Specific plan of action to enroll and retain diverse participants:

  • Describe specific trial enrollment and retention strategies, including but not limited to site location and access (e.g., language assistance for persons with limited English proficiency, reasonable modifications for persons with disabilities, and other issues such as transportation); sustained community engagement (e.g., community advisory boards and navigators, community health workers, patient advocacy groups, local healthcare providers, etc.); and reducing burdens due to trial/study design/conduct (e.g., number/frequency of study-related procedures, use of local laboratory/imaging, telehealth).

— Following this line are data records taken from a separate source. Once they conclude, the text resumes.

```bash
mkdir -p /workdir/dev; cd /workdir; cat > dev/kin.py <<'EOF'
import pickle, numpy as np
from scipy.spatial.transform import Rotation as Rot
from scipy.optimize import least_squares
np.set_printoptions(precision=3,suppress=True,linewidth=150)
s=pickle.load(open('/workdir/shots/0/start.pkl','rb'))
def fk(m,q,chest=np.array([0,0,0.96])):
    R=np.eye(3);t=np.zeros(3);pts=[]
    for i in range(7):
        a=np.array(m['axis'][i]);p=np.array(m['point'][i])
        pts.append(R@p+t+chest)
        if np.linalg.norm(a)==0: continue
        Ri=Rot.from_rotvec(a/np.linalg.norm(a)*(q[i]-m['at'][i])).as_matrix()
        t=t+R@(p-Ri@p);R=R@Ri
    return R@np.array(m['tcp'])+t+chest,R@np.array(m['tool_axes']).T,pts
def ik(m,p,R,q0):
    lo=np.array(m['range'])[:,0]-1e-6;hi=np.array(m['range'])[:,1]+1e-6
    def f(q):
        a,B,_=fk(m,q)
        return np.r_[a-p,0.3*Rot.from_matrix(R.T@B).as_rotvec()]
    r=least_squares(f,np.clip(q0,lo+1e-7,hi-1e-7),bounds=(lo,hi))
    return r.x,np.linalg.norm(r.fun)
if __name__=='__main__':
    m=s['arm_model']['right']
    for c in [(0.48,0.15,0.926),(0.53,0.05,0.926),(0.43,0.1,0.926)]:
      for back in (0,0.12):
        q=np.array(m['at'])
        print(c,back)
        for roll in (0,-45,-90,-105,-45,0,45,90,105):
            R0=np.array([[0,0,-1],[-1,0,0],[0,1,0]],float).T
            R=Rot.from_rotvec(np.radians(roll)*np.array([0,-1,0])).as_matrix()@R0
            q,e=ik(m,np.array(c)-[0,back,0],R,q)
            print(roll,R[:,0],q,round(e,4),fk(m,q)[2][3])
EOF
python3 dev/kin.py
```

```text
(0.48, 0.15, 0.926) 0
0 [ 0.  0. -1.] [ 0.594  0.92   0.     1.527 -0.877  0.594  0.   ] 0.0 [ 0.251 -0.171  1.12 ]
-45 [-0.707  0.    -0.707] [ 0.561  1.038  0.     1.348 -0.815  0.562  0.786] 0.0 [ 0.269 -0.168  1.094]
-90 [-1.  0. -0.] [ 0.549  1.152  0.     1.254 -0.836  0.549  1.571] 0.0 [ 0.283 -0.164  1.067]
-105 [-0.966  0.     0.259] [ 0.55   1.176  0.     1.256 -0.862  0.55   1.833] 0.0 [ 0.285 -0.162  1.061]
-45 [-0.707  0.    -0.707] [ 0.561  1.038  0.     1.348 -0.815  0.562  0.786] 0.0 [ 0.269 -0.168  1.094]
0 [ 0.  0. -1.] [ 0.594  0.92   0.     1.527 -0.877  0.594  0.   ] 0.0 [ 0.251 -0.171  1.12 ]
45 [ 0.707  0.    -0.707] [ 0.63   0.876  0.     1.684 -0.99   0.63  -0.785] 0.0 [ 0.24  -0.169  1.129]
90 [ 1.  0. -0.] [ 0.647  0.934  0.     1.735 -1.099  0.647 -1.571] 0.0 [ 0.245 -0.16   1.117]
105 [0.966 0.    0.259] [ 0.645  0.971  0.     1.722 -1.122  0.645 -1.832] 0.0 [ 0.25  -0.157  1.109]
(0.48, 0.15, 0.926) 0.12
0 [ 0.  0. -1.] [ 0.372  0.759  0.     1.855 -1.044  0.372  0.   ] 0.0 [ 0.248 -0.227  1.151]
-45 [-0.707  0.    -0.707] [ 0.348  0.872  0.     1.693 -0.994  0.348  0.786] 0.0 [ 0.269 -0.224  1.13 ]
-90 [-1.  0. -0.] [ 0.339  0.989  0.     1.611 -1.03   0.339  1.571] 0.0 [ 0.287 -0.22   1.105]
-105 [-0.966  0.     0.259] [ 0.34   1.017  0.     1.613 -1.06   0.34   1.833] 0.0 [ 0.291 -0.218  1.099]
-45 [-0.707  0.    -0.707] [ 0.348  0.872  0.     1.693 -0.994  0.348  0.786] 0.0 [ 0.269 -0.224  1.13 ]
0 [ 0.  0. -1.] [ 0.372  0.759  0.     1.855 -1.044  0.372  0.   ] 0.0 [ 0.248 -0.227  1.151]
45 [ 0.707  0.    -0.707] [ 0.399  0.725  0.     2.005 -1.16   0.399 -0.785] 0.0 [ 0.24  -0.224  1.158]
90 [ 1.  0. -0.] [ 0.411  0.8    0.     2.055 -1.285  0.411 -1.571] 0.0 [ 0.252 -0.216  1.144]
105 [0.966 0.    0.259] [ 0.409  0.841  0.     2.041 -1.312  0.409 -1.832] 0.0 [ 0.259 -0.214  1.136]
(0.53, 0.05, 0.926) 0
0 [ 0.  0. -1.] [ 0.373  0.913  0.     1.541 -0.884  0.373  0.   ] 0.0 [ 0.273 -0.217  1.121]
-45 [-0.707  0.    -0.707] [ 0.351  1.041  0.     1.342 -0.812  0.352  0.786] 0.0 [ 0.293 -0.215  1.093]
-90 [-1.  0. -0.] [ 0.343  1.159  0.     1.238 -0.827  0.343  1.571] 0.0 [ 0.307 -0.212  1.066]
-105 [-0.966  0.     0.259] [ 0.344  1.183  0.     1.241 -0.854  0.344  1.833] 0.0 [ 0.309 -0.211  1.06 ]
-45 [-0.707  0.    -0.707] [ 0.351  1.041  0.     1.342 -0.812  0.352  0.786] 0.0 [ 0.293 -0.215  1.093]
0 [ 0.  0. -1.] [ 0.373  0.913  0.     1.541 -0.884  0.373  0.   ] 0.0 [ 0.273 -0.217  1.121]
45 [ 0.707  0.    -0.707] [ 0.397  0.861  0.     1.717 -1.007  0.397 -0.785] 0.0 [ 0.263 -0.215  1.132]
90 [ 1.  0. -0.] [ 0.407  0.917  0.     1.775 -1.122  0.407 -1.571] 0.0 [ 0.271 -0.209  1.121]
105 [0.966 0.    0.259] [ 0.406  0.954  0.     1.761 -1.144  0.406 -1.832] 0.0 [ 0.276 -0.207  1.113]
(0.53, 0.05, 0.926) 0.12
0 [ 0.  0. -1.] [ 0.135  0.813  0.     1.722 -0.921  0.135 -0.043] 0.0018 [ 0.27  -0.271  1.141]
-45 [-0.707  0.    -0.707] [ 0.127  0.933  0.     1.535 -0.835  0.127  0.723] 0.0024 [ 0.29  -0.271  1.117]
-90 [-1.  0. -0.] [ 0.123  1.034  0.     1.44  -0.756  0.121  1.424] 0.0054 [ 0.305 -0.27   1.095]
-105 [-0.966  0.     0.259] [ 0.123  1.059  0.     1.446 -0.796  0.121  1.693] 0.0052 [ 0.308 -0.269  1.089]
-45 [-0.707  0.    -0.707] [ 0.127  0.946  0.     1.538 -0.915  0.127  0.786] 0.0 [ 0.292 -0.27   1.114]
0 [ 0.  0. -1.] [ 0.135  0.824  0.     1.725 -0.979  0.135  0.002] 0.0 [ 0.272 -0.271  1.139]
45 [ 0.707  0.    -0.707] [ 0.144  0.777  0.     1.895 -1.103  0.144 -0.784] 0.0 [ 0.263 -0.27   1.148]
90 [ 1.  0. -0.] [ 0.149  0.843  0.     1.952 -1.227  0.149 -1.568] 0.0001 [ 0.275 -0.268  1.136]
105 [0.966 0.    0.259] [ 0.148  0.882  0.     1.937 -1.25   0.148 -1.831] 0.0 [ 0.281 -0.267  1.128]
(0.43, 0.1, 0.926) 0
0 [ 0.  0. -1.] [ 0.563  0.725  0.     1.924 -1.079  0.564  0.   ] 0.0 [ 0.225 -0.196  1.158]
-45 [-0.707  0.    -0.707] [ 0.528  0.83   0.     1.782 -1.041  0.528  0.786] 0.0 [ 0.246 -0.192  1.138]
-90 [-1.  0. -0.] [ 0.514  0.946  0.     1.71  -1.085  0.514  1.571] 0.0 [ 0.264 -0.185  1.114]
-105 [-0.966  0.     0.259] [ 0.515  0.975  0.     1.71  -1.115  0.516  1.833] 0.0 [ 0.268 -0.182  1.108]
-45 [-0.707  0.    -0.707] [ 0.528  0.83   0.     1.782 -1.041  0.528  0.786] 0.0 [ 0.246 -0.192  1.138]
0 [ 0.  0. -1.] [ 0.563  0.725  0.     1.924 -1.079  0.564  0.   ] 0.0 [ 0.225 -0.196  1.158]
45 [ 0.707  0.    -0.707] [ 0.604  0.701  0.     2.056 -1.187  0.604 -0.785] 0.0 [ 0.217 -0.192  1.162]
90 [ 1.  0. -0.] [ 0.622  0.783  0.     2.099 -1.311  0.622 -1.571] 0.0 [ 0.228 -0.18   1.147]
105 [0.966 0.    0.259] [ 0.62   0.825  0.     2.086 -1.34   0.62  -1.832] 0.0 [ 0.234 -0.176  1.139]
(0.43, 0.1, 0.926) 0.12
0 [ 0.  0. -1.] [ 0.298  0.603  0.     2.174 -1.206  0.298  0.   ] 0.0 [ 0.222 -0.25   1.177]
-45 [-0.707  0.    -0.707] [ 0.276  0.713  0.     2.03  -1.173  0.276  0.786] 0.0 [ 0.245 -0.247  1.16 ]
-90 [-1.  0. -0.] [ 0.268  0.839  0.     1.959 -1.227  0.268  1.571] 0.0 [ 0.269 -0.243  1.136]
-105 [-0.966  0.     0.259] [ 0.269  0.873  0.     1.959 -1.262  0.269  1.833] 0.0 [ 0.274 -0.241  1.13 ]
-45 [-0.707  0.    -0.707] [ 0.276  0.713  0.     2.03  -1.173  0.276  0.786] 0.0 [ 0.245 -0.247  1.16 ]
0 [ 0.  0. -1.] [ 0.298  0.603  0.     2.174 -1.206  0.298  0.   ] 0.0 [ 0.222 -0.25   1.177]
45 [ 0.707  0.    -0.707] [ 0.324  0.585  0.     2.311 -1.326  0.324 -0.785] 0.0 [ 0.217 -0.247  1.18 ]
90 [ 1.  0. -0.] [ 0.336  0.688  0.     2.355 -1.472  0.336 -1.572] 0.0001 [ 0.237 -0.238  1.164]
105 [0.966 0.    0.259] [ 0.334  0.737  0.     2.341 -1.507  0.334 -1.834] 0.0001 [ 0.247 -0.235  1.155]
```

  • Describe metrics to ensure that diverse participant enrollment goals are achieved and specify actions to be implemented during the conduct of the trial(s) or studies if planned enrollment goals are not met.

Status of meeting enrollment goals: As the diversity plan is updated (when applicable), discuss the status of meeting enrollment goals. If the sponsor is not able to achieve enrollment goals despite best efforts, discuss a plan and justification for collecting data in the post-marketing setting.